Kirk Siegler
As a correspondent on NPR's national desk, Kirk Siegler covers rural life, culture and politics from his base in Boise, Idaho.
His beat explores the intersection and divisions between rural and urban America, including longer term reporting assignments that have taken him frequently to a struggling timber town in Idaho that lost two sawmills right before the election of President Trump. In 2018, after the deadliest and most destructive wildfire in California history, Siegler spent months chronicling the diaspora of residents from Paradise, exploring the continuing questions over how – or whether – the town should rebuild in an era of worsening climate-driven wildfires.
Siegler's award winning reporting on the West's bitter land use controversies has taken listeners to the heart of anti-government standoffs in Oregon and Nevada, including a rare interview with recalcitrant rancher Cliven Bundy. He's also profiled numerous ranching and mining communities from Nebraska to New Mexico that have worked to reinvent themselves in a fast-changing global economy.
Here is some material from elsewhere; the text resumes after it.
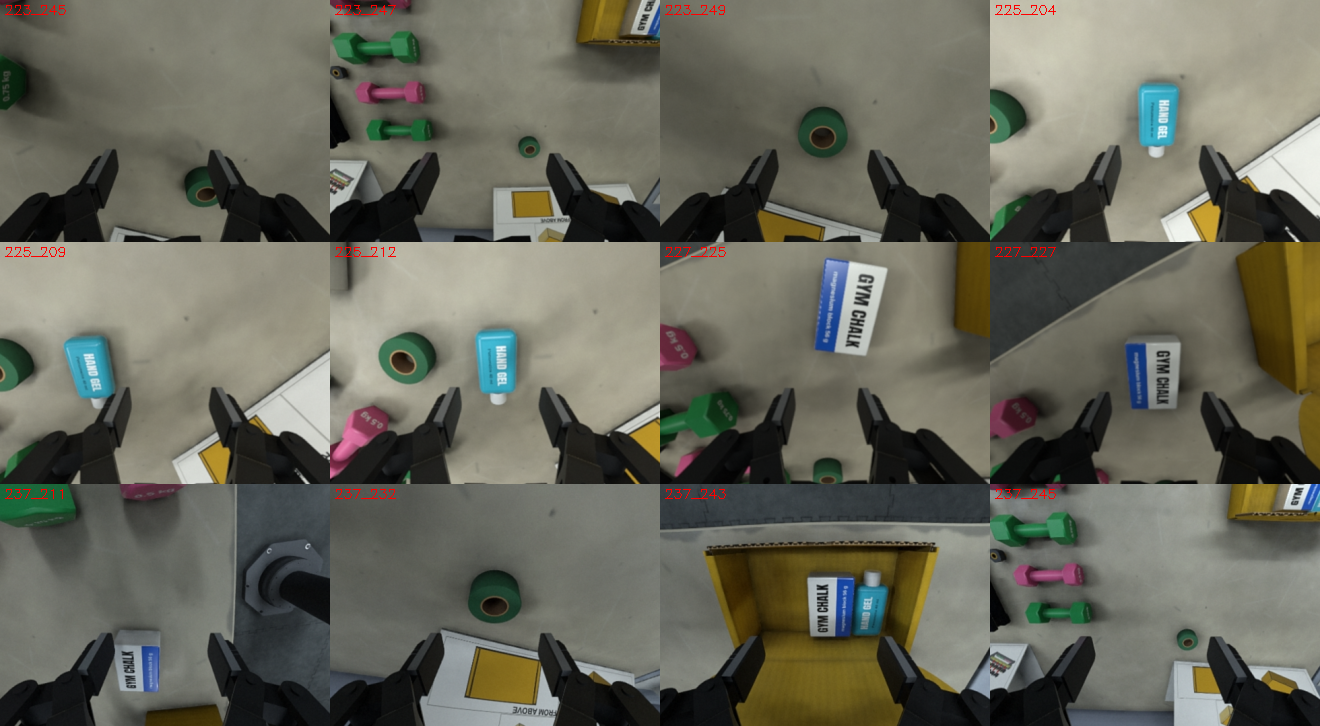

Siegler also contributes extensively to the network's breaking news coverage, from floods and hurricanes in Louisiana to deadly school shootings in Connecticut. In 2015, he was awarded an international reporting fellowship from Johns Hopkins University to report on health and development in Nepal. While en route to the country, the worst magnitude earthquake to hit the region in more than 80 years struck. The fellowship was cancelled, but Siegler was one of the first foreign journalists to arrive in Kathmandu and helped lead NPR's coverage of the immediate aftermath of the deadly quake. He also filed in-depth reports focusing on the humanitarian disaster and challenges of bringing relief to some of the Nepal's far-flung rural villages.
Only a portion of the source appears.